My sons are alive today at this moment because I’m a saint. Ok, I might be exaggerating a little but not by much.
Evan is on the throttle taking a supervillan’s pleasure in antagonizing the hell out of Sean. Sean retaliates by either hitting or screaming or both. This has been going on for several days, perhaps even weeks. Then today the screaming started before 7am. Then while I was feeding Aidan his mid-morning meal, the boys that would be an absolutely awesome idea to wash their hair with hand soap. And to make matters even more fun, Sean poured a water bottle filled with water onto the kitchen floor.
I wanted to scream. I wanted to beat. I wanted to send everyone to time out for hours.
Instead, I placed a sleeping Aidan in his bassinet. I told Evan to figure out how he was going to get soap out of his hair. I gave Sean a rag to dry up the water.

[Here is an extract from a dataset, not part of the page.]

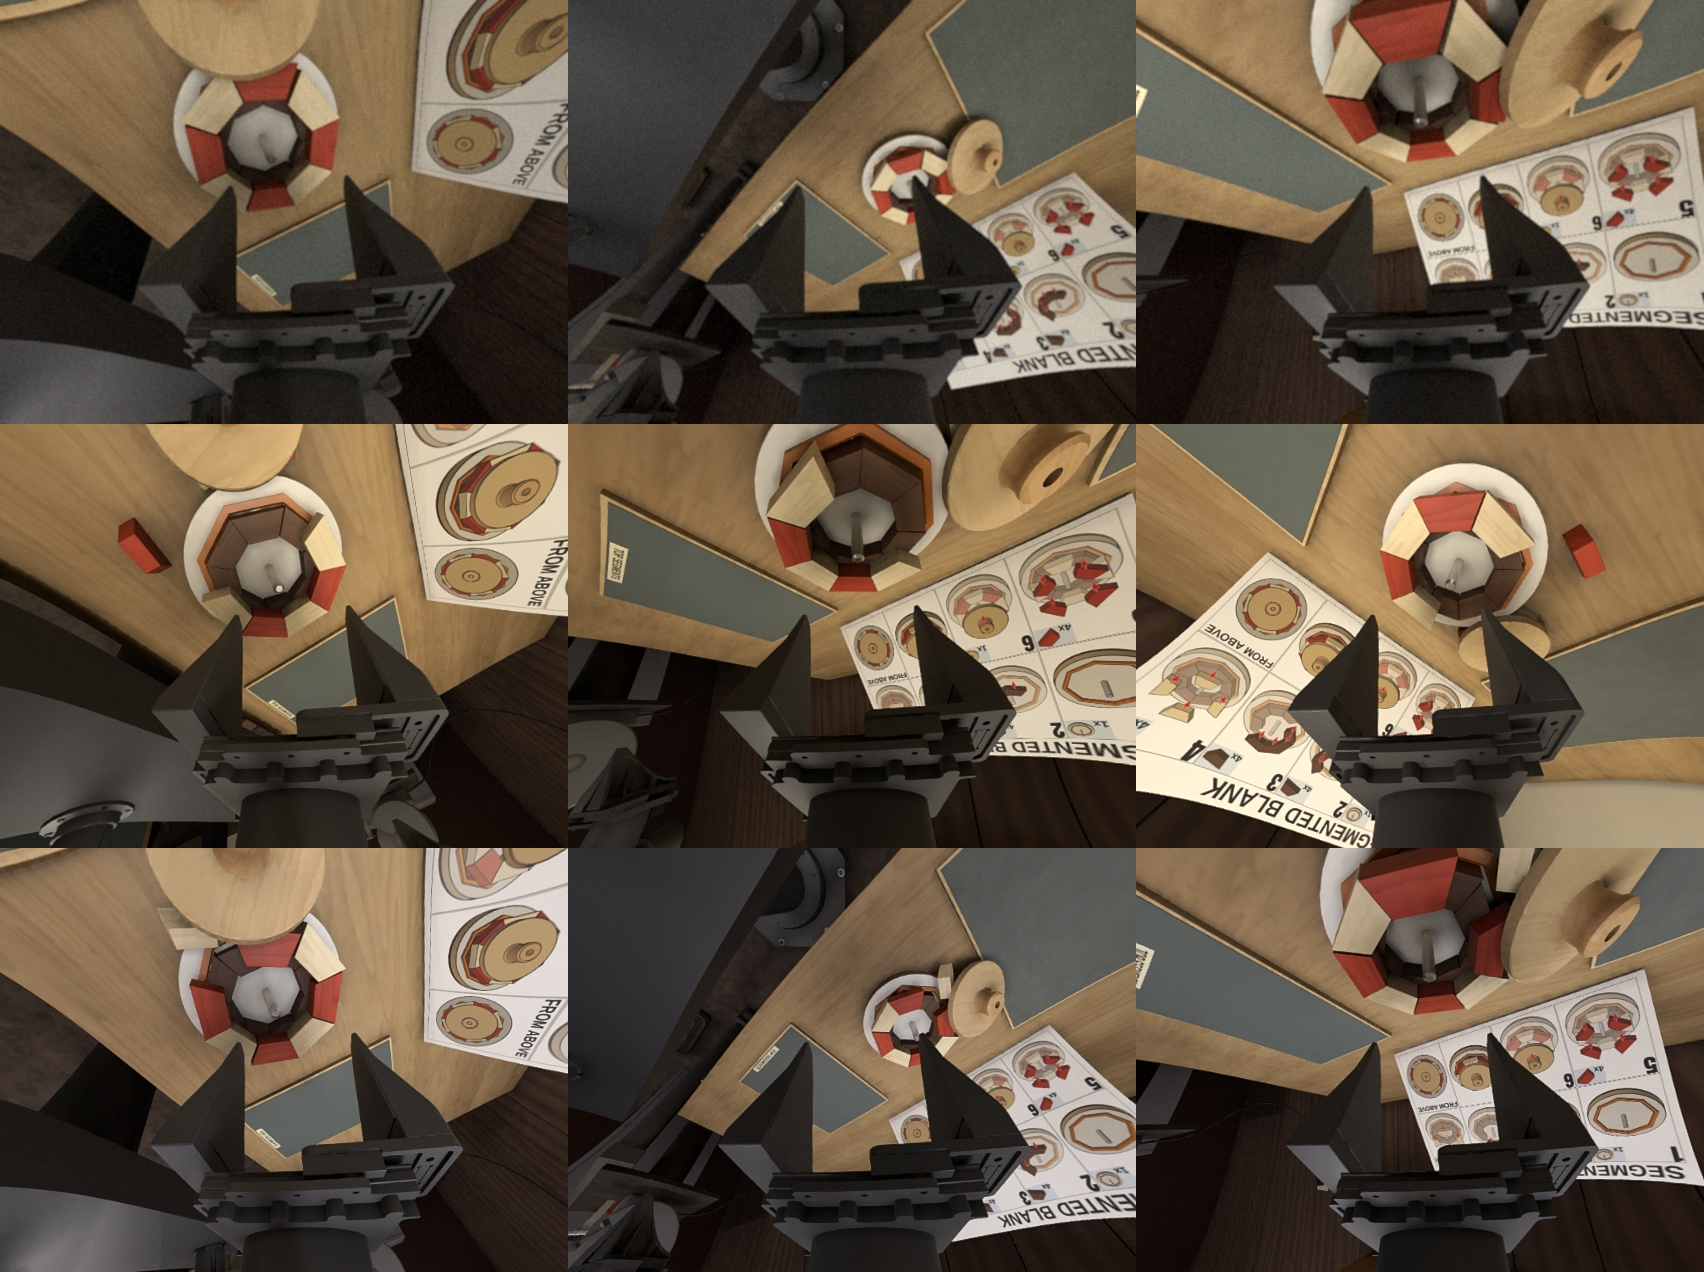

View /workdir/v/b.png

But I fear I’m losing control. I have to repeat myself several times to get them to do what I ask. Evan is now name calling. Sean cries and screeches when things don’t go his way. It’s like pulling teeth to get them to pick up their toys or get ready for bed.
I’m not sure if this is a phase. But I’ve been telling everyone it is. I don’t know if they’re just testing the lines. I don’t know if this has something to do with having a new baby in the house. I don’t know if this has to do with their allergies acting up.
I do think if I started cracking down, they would be in time out all the time. Which might have to be done. And I wonder if I spent more time with them having fun that they wouldn’t act out so much. But I spend Aidan’s nap time trying to get them to clean and yelling at them as they pick on each other. I just hate the yelling all the time.